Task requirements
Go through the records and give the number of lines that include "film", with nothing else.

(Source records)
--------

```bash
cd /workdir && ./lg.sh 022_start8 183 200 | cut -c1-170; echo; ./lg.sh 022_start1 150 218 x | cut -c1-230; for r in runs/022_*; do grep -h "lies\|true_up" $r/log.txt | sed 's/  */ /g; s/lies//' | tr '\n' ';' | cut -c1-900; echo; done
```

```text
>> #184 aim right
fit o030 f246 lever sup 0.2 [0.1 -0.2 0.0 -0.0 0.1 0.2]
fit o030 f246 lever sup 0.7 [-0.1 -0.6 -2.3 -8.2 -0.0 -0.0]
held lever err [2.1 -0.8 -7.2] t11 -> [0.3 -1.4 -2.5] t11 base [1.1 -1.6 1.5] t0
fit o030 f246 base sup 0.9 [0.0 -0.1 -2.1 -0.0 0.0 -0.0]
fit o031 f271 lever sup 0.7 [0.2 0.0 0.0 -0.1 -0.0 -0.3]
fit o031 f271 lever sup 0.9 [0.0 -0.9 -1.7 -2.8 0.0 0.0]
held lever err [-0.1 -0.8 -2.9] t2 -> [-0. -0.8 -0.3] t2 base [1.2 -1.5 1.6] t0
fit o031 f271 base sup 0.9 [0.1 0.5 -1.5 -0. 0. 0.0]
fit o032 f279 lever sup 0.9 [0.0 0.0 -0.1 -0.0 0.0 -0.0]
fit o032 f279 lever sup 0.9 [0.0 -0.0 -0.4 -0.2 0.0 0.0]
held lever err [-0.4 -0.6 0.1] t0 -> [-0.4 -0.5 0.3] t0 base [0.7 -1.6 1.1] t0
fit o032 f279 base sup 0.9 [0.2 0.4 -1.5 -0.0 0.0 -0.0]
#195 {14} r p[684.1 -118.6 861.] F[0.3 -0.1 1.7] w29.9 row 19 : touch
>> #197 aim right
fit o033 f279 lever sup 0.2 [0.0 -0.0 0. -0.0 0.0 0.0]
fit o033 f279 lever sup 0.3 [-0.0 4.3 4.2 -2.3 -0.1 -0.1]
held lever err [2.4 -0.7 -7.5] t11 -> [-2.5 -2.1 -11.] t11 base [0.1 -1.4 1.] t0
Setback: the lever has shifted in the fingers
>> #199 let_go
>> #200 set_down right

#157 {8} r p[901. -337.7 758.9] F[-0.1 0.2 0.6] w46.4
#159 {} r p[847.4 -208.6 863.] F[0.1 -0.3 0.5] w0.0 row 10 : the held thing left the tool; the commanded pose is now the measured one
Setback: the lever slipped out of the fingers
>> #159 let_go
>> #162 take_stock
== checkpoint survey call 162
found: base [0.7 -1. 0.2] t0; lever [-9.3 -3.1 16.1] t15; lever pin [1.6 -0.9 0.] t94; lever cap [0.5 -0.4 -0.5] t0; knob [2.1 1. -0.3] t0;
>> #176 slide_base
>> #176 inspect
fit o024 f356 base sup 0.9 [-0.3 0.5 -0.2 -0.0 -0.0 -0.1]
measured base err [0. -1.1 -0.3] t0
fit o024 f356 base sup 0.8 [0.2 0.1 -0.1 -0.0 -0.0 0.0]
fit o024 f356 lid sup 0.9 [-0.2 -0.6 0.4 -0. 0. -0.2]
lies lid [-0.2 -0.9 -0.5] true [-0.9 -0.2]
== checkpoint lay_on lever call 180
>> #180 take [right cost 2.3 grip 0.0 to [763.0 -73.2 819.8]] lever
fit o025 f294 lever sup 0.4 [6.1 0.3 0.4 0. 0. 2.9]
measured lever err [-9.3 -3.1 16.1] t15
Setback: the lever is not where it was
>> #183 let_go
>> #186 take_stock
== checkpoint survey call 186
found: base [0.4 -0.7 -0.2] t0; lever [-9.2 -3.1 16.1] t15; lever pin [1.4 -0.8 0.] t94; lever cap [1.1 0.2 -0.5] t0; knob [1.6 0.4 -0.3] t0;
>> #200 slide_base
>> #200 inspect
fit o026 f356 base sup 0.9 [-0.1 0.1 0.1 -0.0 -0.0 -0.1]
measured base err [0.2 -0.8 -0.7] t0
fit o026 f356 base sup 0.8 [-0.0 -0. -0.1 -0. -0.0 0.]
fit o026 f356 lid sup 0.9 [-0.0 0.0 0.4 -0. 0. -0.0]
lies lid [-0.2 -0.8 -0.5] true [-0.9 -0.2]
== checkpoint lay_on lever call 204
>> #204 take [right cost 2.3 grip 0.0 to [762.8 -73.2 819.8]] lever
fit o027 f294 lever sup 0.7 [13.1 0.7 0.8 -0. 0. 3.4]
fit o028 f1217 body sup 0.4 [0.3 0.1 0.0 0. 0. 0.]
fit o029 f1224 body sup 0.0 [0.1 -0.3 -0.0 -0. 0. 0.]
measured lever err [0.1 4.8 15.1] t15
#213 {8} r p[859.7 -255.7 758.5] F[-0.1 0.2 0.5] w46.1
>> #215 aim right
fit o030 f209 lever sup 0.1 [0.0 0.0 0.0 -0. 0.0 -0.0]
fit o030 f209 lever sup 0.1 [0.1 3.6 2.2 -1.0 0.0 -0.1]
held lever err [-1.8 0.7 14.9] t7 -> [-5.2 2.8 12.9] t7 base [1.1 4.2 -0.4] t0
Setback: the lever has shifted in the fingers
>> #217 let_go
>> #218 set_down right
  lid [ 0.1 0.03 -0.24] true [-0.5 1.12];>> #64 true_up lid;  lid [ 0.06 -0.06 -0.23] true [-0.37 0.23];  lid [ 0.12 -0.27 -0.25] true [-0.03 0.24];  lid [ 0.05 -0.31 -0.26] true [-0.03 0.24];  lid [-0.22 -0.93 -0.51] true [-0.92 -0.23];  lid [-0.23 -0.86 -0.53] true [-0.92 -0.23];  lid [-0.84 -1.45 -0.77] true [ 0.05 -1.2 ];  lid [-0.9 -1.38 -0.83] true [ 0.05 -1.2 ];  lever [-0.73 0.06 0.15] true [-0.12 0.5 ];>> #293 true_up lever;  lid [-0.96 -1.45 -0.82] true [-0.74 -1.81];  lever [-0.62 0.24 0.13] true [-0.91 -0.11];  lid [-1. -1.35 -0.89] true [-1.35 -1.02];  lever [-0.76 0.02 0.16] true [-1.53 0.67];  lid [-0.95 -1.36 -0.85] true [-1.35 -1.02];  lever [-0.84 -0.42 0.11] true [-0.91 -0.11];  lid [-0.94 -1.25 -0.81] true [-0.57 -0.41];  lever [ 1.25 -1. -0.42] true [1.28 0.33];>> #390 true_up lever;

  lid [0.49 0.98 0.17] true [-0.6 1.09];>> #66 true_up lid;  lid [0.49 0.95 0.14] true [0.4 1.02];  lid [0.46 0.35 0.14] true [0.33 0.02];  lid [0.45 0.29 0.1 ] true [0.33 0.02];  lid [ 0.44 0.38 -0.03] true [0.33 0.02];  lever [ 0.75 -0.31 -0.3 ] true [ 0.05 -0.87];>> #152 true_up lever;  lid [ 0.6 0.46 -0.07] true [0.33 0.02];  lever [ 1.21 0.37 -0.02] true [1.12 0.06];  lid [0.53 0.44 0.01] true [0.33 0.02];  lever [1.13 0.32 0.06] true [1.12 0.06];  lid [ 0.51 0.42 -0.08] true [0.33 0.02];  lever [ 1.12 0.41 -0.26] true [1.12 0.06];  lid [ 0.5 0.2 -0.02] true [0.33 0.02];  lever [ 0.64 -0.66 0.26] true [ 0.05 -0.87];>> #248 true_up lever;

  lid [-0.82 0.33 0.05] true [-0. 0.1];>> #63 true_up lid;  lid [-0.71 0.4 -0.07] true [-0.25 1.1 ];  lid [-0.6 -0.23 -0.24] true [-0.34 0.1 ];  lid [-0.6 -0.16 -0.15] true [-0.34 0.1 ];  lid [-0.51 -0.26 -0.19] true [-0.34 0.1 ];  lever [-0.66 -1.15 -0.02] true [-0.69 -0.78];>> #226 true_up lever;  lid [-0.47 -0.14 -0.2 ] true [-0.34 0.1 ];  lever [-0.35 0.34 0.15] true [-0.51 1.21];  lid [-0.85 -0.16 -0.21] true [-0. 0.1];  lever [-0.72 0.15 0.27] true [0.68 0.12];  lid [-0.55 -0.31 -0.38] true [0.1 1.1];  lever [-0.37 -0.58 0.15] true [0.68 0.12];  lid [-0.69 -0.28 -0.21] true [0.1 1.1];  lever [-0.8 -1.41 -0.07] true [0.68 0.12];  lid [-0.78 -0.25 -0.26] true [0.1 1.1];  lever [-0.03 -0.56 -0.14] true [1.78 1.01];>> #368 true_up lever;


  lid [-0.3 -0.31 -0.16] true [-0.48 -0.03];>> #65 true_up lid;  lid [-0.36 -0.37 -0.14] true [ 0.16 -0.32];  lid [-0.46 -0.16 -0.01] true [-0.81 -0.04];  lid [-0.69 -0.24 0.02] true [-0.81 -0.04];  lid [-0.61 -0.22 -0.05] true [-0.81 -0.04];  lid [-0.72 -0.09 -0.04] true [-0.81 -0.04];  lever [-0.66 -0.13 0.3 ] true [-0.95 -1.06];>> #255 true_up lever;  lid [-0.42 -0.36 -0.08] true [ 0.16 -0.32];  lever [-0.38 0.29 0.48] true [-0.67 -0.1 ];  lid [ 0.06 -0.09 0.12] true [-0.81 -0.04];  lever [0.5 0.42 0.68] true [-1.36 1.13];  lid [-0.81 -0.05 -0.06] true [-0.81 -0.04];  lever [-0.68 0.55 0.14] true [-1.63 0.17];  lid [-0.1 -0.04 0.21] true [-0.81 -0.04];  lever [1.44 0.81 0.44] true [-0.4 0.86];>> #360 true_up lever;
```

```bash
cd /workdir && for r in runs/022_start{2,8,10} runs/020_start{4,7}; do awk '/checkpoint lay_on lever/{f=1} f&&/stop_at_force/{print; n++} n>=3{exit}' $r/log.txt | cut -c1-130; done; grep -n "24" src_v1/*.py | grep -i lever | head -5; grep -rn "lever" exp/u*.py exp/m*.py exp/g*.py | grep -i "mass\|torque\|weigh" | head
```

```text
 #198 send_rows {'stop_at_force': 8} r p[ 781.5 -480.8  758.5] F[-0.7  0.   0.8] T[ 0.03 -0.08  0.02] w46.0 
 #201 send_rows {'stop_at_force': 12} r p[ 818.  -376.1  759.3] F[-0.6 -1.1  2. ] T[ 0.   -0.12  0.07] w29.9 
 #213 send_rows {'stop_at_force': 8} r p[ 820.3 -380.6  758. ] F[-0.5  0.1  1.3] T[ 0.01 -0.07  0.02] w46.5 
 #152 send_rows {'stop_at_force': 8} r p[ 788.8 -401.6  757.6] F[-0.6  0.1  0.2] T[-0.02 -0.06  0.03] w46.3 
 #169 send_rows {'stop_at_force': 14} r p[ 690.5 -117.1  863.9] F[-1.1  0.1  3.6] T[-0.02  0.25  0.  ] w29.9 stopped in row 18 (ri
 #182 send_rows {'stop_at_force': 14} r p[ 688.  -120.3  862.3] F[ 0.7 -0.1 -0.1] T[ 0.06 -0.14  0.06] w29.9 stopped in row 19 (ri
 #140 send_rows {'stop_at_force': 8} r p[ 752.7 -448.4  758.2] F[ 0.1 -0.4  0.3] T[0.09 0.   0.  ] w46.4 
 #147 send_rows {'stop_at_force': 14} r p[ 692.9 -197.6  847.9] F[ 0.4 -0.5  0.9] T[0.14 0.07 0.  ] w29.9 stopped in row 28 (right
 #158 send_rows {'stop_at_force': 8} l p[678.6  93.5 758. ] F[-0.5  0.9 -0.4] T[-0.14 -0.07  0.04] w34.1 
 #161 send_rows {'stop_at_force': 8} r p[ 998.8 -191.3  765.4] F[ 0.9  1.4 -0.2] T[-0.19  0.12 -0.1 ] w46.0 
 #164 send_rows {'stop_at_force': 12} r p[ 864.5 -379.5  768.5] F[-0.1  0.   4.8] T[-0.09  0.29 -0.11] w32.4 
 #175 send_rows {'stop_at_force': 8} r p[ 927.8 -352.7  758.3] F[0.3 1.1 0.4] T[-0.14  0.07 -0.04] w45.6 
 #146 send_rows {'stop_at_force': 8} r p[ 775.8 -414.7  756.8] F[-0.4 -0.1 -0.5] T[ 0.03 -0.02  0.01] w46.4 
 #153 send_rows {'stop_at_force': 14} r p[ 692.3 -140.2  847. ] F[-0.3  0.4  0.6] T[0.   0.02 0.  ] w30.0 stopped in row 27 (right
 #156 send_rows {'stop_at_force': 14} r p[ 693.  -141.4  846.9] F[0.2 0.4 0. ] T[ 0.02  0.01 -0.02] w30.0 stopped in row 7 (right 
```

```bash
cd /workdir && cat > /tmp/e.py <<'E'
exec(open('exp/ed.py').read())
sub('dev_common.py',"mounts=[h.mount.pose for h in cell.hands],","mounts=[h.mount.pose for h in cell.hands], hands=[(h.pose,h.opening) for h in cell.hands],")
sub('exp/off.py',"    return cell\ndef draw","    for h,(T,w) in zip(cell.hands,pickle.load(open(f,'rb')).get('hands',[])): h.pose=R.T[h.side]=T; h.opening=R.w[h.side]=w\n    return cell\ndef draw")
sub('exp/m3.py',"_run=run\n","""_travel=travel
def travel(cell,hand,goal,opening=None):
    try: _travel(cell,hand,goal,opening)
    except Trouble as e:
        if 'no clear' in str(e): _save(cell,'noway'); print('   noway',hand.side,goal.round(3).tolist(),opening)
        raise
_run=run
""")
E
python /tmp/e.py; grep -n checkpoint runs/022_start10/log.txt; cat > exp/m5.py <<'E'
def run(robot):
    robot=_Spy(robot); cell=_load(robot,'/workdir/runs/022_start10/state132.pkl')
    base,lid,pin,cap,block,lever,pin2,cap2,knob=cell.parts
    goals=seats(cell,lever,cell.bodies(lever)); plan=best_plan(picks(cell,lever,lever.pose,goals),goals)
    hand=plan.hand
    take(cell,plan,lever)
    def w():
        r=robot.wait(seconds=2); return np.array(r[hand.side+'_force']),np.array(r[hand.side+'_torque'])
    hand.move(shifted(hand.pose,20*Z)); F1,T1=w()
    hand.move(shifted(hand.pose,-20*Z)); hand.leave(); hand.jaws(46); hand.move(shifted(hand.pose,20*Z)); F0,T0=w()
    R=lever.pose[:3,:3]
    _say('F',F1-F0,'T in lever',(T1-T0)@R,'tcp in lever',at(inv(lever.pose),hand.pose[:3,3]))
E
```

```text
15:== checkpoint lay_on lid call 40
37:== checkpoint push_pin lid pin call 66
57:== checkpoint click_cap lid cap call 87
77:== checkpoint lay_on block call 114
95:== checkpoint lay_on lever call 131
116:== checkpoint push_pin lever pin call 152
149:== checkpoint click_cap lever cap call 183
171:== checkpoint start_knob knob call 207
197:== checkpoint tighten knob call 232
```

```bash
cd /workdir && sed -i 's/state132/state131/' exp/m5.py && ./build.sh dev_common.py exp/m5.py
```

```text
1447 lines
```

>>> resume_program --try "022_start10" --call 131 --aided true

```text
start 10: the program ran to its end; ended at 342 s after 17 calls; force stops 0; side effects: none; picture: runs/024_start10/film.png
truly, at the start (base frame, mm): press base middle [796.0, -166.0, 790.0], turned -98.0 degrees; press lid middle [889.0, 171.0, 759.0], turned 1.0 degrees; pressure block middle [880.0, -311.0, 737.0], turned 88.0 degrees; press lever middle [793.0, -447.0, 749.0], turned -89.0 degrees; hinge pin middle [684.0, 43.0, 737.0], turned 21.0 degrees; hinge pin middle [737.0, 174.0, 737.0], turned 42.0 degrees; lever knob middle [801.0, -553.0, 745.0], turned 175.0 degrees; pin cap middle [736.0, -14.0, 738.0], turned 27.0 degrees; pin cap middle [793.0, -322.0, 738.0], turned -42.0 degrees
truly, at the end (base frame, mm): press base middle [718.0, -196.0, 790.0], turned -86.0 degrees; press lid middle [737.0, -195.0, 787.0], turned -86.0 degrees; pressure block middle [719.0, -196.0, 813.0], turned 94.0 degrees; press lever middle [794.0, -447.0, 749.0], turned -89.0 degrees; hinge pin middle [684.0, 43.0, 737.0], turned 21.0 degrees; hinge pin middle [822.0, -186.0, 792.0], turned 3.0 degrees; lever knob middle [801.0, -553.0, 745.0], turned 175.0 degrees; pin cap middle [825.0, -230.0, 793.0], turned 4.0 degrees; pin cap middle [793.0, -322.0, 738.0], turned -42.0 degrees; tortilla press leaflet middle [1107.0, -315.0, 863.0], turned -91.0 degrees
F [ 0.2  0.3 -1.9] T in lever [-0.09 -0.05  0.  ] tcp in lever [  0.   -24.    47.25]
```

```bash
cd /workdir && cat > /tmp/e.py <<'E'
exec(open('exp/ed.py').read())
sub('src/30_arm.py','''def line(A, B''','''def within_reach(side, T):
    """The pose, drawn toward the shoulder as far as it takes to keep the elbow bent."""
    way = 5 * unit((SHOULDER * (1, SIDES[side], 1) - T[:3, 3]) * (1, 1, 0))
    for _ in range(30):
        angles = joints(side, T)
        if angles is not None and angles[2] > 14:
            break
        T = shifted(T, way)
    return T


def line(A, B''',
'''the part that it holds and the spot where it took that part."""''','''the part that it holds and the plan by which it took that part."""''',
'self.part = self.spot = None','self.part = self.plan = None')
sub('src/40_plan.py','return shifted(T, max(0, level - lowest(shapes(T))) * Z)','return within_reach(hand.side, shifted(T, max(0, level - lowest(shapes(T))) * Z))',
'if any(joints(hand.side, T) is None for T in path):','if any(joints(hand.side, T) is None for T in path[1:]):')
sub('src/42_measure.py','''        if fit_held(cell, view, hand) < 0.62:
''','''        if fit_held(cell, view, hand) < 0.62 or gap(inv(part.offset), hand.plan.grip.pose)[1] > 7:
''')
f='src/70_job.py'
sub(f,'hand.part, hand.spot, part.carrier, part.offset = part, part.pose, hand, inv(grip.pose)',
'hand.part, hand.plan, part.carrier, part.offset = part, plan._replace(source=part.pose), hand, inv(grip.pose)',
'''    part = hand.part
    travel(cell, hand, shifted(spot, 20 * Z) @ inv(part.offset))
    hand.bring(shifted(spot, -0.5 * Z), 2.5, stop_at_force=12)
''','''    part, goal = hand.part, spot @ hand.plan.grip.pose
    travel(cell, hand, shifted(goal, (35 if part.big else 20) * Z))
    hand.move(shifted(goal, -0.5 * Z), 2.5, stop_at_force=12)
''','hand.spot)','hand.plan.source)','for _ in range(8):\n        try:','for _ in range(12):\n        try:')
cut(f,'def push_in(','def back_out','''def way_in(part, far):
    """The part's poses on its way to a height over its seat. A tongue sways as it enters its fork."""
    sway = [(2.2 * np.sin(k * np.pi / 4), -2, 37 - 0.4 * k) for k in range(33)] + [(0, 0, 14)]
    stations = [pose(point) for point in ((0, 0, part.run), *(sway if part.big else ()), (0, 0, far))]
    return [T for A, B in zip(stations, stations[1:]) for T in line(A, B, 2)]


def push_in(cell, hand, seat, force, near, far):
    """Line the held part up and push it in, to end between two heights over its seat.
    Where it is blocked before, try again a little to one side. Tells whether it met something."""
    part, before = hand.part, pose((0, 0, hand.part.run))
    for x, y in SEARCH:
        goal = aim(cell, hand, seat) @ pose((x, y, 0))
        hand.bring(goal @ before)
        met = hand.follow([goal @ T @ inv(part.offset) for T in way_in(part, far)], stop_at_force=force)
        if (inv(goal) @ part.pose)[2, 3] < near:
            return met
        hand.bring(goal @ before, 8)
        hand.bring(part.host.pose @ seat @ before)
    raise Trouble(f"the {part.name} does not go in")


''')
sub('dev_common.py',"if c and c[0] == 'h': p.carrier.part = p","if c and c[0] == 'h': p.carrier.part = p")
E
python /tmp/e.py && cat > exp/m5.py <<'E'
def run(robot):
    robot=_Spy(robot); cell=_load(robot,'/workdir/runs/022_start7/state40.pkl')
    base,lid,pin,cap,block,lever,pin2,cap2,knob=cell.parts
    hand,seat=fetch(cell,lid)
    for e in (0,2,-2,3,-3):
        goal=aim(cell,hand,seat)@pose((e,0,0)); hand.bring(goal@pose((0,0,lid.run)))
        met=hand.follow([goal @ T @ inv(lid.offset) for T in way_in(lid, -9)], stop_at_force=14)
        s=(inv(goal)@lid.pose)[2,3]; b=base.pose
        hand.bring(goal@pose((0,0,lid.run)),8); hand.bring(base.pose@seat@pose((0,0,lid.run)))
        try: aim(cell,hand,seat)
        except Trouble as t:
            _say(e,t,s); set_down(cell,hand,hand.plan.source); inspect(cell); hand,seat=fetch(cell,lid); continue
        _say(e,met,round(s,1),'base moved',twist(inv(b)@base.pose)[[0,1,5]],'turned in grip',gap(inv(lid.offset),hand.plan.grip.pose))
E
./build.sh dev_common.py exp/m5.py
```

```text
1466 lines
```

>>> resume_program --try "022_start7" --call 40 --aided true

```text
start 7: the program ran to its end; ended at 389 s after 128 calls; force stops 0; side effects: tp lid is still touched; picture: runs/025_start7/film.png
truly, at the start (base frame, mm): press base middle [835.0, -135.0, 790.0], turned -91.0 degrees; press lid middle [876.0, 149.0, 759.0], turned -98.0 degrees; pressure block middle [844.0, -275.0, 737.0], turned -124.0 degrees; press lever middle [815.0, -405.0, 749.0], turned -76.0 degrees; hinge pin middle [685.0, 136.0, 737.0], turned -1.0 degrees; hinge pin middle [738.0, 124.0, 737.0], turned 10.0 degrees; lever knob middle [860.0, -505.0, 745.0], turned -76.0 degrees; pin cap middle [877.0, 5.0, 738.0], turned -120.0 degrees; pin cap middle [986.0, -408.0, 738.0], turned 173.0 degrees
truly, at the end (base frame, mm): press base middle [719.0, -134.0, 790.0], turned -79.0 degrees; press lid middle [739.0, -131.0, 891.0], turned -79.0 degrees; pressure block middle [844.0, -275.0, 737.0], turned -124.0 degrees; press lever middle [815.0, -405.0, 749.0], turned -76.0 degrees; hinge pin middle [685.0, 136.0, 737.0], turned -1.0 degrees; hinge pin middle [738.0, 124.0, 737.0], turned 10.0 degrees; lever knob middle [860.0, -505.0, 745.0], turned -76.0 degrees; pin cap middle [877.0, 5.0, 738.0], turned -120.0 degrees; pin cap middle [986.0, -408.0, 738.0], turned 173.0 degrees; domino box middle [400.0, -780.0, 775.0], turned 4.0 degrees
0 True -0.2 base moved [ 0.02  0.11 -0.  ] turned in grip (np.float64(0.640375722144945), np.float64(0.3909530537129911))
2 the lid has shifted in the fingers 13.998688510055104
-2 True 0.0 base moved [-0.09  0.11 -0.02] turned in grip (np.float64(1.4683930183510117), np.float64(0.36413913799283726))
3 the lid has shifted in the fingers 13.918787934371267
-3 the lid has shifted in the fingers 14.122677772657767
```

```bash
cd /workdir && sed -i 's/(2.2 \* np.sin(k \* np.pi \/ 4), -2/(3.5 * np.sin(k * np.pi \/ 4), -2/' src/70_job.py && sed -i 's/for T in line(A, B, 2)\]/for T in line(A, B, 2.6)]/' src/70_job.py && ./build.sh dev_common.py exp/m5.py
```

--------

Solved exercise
2